Степан повернулся ко мне и стал водить языком по внутренней поверхности зубов, словно отыскивая остатки пищи.
– Я еще не ложился, - выдавил он из себя.- А ты откуда тут взялся? Здорово...
– Что такой хмурый?
– улыбнувшись, спросил я.
– Пил, что ли? Откуда только поводы берете.
– Разве нужен повод?
– удивился он.
– Холод этот собачий бесконечный, разве не повод?
– Повод, конечно, - сказал я в поисках, где бы присесть.
– Слушай, можно я у тебя сегодня побуду до вечера?
– Будь, - сухо ответил он.
– Я могу у тебя тогда где-нибудь прилечь на часик отдохнуть? Что-то неважно себя чувствую.
– В зале на диване можешь лечь, - сказал Степан, вытирая руки бумажным полотенцем.
– А мегера твоя чего не пришла?
– Она на тренинг улетела в Турцию, - не сдерживая смеха, сказал я.

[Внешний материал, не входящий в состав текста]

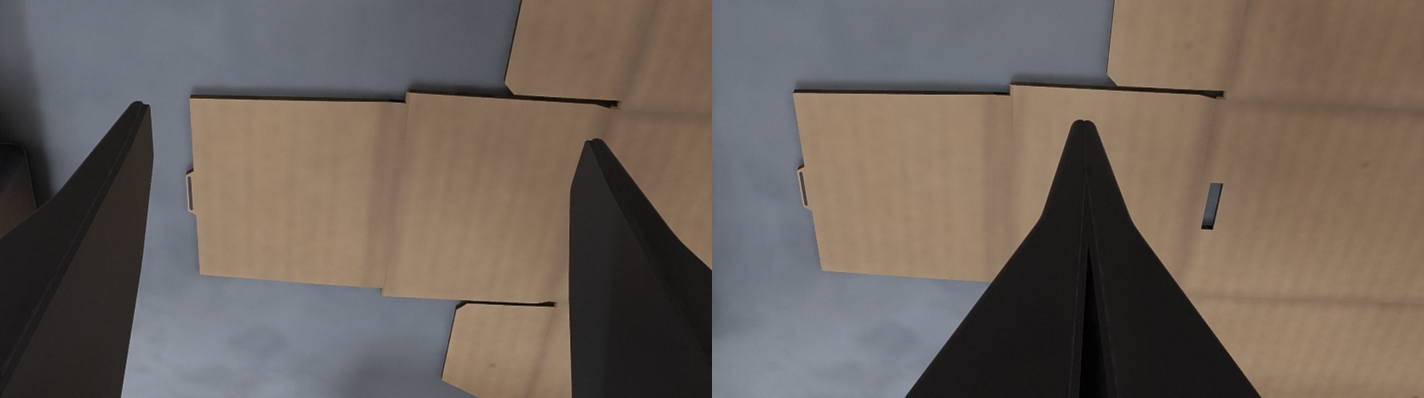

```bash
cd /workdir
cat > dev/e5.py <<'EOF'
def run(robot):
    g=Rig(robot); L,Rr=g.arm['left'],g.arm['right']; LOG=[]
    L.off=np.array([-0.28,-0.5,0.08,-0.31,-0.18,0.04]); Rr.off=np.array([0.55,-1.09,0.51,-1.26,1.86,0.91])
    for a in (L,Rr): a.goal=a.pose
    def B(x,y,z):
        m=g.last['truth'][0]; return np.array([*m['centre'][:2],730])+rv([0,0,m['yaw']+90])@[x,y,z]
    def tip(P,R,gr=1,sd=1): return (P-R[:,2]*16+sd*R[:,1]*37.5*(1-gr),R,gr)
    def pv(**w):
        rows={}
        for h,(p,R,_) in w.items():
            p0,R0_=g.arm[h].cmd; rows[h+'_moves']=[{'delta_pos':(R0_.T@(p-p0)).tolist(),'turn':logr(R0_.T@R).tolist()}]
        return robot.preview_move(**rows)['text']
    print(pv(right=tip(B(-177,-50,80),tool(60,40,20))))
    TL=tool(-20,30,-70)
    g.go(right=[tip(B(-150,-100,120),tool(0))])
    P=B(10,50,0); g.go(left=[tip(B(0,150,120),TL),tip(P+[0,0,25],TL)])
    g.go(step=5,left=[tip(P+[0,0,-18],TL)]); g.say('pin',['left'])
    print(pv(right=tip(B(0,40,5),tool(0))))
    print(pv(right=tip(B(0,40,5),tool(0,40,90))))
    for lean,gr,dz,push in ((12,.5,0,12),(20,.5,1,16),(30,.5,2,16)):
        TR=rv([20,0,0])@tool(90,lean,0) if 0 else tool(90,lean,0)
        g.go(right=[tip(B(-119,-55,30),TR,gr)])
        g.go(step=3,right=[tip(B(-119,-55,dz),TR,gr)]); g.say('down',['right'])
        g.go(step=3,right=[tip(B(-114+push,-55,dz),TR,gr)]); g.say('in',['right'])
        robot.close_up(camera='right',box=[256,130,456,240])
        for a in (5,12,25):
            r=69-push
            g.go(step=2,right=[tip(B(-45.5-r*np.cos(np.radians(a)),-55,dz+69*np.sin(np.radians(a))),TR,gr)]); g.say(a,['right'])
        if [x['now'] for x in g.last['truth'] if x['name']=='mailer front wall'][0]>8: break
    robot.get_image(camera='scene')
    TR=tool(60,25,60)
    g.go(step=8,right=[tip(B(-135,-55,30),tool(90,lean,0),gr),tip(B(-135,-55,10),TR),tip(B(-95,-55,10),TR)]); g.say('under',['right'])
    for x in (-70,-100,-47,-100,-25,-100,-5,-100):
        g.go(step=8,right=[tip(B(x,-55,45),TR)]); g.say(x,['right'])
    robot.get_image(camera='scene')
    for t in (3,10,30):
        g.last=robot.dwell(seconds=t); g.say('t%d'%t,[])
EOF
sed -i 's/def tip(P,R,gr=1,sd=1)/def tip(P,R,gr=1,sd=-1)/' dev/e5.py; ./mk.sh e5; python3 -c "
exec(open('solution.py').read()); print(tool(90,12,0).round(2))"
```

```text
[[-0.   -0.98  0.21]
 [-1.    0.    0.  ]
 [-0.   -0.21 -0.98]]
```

– Она, Степ, не мегера. Она хорошая.
– Ну да?
– вопросительно подняв одну бровь, спросил он.
– Я ей никогда не нравился. Помнишь, как она меня шизоидным назвала?
– У всех бывают свои заскоки. Главное, что на дружбу нашу это никак не повлияло.
– Как сказать, - закрыв кран, ответил он.
– Я у вас, когда последний раз в гостях был? Правильно. Никогда.
– Блин, Стёп, ну ты же знаешь Катьку. Да, она не любит всю нашу компанию. Но я ведь к тебе приехал.
– Когда мы последний раз виделись? Вот сейчас - и то, только потому, что твой железный занавес уехал на тренинг. Под каблук она тебя взяла плотно, Макс, под каблук.
– Какой еще каблук? Просто не хочу ее расстраивать. Скандалы по пустякам не люблю.
– Небось, требует, чтобы все было, как она хочет?
– ехидно спросил Степан.
– Если что, то ночью ничего не жди? Так ведь?
Он облизнул губы, достав сигарету из кармана и сунув ее между губами.
– Давай не будем об этом, Степ. Главное, что я к тебе приехал. Вечером выпьем, и все будет по-старому.
– Не будет ничего уже по-старому, - ответил он, доставая чугунную сковородку из духовки.
– Знаешь, Макс, Андрюха Ларин хоть и под каблуком, но с Ленкой ко мне по-человечески относятся. То бутылку из-за бугра привезут, то еще чего-нибудь вкусного. А от тебя с твоей Катькой я что-то не помню такого. Один фарс.
– Это ты называешь, относиться по-человечески? Я вот только от них. Звал его к тебе приехать вдвоем.
Я решил опустить подробности разговора с Андреем.
– Иди, поспи, - разбивая ножом в сковородку куриное яйцо, промямлил он.
– Вид у тебя действительно какой-то странный. Как будто тебя семеро били в картофелехранилище. Только там смотри, не прибрано. Я квартиру сдаю, если не знаешь. Скинь с дивана все на пол и ложись.
– Чего я тебе сделал, Степ? Что вы сговорились с Андреем, что ли?